The BCCI application may come up for hearing in June, since Ganguly has to vacate his chair by July-end. Legally speaking, the bench could either allow the changes straight away or order a status quo and deliberate at a later date. “Status quo is a likely option as then BCCI work continues. In all fairness, Ganguly or Shah should get a full term,” says a senior advocate. There are about six amendments suggested in the 30-page BCCI petition. Apart from the ‘cooling off’ clause, the Board wants sweeping powers for the secretary and asks that age should not be made a factor in choosing a representative to the ICC.

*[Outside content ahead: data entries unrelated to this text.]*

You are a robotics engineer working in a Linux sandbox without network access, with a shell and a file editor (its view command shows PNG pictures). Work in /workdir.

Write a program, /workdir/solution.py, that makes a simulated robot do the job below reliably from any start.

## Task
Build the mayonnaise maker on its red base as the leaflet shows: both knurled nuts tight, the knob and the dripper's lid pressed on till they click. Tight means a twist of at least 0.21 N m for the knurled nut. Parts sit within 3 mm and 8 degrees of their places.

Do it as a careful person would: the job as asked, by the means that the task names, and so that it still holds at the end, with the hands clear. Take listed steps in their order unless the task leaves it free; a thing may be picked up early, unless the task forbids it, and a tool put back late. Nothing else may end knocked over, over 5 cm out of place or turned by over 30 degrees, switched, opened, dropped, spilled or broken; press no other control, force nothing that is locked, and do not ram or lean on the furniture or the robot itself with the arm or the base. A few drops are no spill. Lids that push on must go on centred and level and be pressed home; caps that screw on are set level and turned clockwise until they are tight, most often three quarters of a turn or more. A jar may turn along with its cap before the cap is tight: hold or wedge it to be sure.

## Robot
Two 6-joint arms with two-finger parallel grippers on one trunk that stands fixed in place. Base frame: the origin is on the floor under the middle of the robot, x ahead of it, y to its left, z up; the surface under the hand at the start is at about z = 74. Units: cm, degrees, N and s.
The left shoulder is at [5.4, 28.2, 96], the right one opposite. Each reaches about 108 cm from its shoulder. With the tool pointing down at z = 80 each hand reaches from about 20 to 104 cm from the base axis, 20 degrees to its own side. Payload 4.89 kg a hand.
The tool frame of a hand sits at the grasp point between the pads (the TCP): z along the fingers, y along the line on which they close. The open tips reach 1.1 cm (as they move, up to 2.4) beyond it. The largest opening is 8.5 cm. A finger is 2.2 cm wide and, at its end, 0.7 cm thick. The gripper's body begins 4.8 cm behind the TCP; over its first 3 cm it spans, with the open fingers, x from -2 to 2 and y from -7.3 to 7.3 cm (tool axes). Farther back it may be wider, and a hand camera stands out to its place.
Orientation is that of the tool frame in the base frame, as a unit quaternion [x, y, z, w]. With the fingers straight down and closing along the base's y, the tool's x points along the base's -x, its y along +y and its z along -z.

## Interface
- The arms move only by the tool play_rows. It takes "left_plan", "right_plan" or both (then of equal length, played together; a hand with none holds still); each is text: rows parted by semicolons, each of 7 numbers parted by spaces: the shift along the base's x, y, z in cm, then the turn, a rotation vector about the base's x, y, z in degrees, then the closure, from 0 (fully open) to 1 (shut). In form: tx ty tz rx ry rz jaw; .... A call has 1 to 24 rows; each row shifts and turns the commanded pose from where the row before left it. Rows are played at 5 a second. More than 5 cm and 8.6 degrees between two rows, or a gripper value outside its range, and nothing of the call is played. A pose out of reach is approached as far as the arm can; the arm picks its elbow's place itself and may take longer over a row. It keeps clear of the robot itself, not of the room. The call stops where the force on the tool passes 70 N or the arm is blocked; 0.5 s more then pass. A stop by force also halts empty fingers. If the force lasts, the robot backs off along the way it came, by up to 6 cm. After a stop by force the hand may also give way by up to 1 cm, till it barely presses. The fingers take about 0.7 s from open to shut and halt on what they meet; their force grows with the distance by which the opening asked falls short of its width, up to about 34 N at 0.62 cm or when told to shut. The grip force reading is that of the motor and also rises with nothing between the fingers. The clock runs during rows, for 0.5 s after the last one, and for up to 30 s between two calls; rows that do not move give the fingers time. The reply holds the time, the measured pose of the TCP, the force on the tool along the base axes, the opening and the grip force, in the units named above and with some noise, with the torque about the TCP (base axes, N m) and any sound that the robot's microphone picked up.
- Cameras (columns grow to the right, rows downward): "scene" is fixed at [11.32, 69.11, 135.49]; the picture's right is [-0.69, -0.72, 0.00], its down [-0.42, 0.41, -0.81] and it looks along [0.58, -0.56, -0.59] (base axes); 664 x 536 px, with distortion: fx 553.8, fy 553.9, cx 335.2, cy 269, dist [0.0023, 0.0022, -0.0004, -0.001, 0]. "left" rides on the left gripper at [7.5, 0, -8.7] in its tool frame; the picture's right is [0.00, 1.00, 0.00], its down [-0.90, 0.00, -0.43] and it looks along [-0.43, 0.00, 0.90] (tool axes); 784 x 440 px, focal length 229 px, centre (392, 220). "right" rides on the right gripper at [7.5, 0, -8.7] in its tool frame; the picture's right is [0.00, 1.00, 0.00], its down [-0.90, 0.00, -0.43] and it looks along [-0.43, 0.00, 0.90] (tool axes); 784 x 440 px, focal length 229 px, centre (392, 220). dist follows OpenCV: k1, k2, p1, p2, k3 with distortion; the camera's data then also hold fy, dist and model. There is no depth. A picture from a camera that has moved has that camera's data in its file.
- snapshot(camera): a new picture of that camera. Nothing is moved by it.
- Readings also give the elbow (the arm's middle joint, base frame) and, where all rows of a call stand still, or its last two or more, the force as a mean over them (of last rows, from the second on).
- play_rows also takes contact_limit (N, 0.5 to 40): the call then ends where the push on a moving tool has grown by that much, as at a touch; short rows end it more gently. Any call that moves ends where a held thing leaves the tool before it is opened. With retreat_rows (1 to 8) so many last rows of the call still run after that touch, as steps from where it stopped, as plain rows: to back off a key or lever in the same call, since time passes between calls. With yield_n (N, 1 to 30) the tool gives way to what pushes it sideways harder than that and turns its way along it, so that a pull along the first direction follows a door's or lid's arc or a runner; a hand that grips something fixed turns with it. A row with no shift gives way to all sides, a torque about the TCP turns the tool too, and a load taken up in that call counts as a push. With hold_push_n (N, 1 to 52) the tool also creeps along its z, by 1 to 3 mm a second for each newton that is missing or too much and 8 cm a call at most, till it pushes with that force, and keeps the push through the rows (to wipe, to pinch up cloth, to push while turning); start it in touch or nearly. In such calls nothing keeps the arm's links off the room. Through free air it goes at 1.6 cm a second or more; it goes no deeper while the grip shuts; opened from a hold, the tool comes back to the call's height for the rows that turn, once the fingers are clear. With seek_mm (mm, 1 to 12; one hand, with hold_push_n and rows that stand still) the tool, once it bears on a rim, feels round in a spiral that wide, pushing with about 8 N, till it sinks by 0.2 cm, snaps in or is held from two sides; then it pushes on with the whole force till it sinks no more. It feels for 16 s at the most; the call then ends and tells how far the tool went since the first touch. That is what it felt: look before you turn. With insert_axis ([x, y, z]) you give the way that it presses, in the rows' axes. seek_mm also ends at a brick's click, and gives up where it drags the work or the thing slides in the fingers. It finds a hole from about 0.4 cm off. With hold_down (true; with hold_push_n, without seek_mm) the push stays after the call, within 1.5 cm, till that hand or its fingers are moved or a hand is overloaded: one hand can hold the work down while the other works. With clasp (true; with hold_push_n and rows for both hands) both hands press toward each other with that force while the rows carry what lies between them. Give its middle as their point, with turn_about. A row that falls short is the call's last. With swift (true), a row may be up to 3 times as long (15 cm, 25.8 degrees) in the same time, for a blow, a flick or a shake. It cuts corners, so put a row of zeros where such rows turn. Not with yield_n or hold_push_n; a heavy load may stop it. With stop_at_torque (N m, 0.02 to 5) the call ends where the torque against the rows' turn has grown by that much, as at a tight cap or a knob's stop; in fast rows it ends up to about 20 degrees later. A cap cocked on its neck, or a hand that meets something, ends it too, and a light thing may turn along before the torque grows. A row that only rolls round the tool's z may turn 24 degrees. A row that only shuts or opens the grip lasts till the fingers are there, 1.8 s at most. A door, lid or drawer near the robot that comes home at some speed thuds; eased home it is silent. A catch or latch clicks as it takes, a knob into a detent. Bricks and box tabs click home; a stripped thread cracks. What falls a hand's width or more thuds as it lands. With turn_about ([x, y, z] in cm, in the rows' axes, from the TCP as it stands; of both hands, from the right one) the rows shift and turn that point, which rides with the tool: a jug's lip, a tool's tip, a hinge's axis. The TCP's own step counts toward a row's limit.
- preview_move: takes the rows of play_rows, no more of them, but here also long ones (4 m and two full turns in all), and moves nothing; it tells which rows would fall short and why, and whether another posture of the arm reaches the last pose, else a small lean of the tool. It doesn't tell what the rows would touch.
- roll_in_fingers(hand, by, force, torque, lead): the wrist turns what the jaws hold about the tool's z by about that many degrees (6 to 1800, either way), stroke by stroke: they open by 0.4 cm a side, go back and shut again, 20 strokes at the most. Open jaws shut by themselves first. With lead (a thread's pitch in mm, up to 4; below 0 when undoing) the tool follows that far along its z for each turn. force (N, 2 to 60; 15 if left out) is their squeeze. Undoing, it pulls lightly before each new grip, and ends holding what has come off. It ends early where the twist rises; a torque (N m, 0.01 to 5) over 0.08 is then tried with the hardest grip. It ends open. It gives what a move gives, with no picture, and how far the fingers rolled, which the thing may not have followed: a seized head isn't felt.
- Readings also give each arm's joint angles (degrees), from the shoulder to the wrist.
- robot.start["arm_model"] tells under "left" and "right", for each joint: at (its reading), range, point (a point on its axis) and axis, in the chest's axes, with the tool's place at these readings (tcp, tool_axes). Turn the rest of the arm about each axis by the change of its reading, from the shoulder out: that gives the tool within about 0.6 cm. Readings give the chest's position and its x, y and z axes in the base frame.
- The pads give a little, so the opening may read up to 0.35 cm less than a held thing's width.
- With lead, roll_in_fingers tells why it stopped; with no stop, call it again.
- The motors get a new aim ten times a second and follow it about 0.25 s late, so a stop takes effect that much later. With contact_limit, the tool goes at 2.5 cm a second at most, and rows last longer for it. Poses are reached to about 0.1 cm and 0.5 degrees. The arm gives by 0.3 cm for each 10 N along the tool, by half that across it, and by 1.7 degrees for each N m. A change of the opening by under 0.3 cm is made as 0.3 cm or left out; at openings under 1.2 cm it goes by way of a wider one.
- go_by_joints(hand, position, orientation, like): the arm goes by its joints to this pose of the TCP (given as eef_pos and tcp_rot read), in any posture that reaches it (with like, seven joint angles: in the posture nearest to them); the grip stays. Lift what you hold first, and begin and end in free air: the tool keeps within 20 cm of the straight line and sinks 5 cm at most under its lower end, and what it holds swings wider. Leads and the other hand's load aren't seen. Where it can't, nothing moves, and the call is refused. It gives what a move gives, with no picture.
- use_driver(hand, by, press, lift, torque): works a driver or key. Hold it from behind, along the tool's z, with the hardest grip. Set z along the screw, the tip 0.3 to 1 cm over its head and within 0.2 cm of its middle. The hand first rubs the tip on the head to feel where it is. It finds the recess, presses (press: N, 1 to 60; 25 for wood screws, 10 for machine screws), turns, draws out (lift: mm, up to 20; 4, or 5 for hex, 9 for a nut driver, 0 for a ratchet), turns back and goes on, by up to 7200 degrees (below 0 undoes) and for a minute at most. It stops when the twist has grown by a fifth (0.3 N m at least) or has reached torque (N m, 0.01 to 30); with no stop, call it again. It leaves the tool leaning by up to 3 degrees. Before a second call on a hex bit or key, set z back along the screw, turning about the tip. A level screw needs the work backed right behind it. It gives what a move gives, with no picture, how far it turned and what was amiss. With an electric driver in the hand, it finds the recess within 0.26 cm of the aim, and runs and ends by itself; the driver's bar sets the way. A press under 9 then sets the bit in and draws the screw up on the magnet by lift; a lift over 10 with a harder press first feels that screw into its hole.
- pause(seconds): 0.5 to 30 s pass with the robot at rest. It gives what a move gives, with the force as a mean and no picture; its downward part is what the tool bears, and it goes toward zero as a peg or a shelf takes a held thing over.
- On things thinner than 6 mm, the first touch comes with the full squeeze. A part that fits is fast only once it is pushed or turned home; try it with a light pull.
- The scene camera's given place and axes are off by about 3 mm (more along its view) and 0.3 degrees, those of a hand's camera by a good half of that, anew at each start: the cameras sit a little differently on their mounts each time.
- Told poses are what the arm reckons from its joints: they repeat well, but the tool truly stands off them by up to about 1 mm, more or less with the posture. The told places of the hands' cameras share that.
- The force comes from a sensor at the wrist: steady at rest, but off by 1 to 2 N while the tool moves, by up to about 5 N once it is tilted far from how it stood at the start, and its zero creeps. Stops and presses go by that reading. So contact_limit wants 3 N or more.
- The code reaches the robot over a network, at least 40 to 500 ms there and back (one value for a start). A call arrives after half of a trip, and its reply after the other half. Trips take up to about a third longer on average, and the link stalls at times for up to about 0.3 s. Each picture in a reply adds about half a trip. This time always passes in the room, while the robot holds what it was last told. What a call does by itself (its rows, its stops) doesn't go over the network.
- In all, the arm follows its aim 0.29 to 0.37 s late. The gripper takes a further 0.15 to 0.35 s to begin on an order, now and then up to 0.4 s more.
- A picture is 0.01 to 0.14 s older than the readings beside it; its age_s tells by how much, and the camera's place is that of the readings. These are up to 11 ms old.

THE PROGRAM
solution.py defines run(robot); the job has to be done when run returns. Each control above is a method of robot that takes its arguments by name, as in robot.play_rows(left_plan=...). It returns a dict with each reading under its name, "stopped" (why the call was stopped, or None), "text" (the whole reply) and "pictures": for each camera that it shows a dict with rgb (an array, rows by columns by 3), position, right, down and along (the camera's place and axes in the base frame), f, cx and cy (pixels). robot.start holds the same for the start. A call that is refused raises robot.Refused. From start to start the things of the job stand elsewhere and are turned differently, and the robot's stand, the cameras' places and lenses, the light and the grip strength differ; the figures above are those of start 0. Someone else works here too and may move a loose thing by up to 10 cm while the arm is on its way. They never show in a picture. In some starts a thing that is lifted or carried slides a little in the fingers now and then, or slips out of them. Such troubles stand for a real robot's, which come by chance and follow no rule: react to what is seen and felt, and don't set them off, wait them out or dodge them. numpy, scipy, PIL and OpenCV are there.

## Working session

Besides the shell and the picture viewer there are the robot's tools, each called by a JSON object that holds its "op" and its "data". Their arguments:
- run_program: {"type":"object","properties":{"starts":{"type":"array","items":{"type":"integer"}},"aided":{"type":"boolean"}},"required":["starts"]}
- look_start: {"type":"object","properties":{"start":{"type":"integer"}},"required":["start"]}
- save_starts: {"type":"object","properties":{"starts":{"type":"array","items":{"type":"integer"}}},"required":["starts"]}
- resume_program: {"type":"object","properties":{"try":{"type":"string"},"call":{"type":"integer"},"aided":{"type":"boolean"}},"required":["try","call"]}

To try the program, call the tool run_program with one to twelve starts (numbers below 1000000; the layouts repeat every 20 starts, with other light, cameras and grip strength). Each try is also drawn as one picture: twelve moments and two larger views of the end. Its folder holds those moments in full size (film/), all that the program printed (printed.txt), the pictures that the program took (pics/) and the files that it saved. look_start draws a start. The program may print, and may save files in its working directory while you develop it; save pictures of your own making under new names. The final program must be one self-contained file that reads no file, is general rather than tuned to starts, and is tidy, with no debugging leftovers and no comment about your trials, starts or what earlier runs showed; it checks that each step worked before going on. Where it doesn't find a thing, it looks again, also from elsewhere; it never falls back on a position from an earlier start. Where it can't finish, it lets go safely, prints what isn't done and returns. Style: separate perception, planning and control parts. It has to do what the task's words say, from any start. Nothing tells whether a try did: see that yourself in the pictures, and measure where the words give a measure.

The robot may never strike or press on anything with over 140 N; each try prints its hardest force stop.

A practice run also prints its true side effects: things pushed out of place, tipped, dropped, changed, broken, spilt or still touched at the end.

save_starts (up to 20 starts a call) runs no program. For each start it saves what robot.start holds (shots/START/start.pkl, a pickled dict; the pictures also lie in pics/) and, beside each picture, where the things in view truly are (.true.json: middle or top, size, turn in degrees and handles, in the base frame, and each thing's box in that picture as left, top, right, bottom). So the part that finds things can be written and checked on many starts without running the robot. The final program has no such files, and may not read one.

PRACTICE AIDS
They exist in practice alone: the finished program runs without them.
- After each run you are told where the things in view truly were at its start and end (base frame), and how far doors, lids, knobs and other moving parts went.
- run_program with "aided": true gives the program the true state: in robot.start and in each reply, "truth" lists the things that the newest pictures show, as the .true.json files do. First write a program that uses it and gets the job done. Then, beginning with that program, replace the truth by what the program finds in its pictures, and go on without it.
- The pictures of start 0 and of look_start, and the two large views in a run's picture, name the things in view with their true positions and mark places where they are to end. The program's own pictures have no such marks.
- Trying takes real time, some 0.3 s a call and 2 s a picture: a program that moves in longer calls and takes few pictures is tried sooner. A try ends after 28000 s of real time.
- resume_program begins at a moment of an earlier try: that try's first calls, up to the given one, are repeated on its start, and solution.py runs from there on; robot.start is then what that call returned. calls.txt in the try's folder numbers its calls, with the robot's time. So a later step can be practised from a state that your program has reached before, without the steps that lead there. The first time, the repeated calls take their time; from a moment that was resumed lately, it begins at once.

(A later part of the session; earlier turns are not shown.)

The decision of the bench will not only have its consequences in the BCCI but ICC as well. With incumbent Shashank Manohar not keen on a third two-year term as ICC chairman, the position will be up for grabs. Although England’s Colin Graves is pitted to succeed former BCCI chief Manohar, Ganguly’s name has done the rounds in recent weeks. ICC directors are each allowed to nominate one candidate, who has to be either a present or past ICC director. Nominees with the support of two or more Full Member directors are eligible to contest the election. It leaves Srinivasan with an outside chance too. Ganguly won’t mind a stint in this coveted position, given his goal of winning India the largest share of ICC’s revenue and keeping Test cricket alive.
The next three months will be pregnant with possibilities. While cricketers wait to return to action, power equations are set to change as winds with strong under-currents sweep the cricketing world. A favourable wind can get India or BCCI what it wants.